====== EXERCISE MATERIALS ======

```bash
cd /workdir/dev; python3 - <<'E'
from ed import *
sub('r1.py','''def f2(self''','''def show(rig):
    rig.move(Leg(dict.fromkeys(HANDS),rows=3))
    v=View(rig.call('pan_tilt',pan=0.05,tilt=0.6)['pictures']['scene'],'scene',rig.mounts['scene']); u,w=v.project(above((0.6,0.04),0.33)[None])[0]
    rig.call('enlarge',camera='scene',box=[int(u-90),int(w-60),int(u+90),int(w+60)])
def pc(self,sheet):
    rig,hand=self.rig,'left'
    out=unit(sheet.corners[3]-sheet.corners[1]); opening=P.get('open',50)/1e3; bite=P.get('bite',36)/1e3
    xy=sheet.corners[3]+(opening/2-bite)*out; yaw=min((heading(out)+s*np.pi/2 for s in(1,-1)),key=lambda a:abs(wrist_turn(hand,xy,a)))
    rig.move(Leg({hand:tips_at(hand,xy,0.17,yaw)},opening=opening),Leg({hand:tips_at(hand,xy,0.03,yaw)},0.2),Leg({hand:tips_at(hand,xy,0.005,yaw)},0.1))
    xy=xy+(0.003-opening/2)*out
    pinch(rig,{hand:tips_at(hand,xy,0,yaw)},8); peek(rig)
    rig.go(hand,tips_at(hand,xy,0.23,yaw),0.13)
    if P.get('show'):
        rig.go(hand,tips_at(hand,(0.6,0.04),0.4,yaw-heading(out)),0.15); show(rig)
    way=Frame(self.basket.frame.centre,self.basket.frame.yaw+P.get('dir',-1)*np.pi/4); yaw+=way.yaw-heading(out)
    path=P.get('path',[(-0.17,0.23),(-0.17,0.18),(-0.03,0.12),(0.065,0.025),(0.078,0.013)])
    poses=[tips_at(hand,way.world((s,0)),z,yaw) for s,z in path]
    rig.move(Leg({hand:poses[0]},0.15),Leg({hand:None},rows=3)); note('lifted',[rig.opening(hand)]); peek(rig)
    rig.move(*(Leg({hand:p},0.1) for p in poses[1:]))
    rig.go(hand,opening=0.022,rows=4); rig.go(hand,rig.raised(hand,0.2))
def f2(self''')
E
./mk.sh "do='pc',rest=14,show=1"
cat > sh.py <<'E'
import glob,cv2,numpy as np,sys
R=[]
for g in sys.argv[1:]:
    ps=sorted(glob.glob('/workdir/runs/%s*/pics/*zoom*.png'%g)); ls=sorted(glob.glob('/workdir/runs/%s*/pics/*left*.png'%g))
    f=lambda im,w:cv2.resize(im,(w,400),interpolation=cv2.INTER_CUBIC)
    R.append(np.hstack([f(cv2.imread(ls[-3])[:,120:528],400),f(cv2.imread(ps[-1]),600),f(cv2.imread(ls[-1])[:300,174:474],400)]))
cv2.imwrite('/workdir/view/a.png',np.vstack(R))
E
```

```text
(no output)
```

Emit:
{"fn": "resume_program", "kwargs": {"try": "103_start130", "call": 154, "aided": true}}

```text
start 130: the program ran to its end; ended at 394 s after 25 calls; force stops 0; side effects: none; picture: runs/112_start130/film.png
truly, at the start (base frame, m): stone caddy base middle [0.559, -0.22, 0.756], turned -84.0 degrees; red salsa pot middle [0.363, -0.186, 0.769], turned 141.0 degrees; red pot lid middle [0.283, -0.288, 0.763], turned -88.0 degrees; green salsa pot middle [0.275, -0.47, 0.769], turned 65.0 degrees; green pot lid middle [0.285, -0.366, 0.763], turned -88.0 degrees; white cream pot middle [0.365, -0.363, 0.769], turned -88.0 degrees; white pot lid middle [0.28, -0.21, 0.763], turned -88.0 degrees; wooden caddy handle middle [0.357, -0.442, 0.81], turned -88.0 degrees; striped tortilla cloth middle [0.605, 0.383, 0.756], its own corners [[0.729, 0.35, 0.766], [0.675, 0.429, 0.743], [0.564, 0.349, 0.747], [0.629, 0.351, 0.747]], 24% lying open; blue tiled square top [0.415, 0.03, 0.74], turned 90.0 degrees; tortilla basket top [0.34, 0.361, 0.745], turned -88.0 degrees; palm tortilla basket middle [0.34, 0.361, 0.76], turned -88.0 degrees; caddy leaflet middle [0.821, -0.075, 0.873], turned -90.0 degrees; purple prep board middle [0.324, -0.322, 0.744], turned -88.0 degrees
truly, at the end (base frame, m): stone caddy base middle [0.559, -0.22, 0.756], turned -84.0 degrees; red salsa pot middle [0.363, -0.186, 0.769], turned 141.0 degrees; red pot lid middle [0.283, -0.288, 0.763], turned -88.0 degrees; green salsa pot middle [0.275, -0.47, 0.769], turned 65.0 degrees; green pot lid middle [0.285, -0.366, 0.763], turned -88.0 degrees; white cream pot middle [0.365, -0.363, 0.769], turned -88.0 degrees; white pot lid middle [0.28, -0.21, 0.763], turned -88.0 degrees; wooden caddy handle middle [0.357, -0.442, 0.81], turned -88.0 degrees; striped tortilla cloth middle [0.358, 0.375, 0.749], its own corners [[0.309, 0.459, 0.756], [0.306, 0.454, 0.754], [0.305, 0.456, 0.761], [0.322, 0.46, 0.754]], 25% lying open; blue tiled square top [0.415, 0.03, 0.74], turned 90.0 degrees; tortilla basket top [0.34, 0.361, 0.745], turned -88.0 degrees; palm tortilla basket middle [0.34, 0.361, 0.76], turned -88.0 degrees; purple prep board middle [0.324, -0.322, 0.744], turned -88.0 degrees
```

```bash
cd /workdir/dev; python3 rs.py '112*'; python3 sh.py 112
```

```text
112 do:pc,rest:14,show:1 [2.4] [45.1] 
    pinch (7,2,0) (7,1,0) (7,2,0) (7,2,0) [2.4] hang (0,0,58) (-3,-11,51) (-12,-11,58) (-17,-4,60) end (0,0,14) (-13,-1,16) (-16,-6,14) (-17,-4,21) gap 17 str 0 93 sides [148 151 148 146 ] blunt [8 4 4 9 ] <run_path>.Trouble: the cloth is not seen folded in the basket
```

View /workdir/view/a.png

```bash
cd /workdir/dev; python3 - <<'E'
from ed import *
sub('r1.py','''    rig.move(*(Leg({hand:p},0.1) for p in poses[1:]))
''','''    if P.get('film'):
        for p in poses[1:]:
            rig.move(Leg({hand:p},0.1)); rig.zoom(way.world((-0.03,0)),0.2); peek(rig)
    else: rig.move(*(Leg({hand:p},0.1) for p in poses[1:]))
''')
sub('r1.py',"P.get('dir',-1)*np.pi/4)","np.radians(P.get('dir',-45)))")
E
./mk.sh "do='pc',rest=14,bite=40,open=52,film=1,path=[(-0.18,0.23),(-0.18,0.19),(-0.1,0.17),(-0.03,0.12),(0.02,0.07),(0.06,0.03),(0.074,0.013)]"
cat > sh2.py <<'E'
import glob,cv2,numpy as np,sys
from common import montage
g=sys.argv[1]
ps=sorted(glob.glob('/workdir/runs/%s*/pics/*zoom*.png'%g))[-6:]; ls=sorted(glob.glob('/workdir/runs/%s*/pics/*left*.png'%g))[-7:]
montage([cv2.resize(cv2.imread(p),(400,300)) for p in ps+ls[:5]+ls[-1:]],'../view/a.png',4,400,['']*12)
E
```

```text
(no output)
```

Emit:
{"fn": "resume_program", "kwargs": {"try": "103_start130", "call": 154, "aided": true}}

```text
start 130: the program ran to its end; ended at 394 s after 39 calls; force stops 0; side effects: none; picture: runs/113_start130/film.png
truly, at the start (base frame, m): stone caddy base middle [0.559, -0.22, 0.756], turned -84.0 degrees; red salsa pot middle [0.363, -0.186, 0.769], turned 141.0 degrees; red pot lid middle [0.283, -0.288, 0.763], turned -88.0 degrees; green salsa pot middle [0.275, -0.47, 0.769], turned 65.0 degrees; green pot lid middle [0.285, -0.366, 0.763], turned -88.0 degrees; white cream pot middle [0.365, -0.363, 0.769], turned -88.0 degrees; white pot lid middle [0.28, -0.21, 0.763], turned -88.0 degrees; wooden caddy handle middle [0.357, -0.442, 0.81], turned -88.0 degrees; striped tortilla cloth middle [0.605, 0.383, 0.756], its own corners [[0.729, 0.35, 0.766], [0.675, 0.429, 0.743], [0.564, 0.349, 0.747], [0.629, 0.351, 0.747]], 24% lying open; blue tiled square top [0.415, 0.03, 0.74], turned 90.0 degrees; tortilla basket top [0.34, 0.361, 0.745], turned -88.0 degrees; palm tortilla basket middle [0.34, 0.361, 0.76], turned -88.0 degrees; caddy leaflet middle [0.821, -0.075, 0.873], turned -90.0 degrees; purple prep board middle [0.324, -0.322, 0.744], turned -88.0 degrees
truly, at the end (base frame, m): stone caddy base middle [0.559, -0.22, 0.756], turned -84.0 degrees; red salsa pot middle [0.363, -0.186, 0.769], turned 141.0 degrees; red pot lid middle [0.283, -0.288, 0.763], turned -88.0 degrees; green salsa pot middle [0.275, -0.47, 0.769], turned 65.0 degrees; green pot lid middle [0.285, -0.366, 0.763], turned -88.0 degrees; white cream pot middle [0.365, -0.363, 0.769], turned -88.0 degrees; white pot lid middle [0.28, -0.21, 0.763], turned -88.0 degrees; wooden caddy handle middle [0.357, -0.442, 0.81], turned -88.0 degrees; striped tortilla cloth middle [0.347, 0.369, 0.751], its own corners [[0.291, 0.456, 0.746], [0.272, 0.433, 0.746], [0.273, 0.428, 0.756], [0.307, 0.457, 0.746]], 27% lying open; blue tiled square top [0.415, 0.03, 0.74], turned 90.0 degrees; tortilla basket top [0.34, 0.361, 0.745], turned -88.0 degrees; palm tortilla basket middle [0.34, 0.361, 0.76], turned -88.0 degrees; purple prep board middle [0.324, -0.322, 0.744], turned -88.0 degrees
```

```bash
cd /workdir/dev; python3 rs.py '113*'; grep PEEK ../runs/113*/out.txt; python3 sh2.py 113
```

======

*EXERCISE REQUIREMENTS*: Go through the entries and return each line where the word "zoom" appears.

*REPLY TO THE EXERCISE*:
    ps=sorted(glob.glob('/workdir/runs/%s*/pics/*zoom*.png'%g)); ls=sorted(glob.glob('/workdir/runs/%s*/pics/*left*.png'%g))
            rig.move(Leg({hand:p},0.1)); rig.zoom(way.world((-0.03,0)),0.2); peek(rig)
ps=sorted(glob.glob('/workdir/runs/%s*/pics/*zoom*.png'%g))[-6:]; ls=sorted(glob.glob('/workdir/runs/%s*/pics/*left*.png'%g))[-7:]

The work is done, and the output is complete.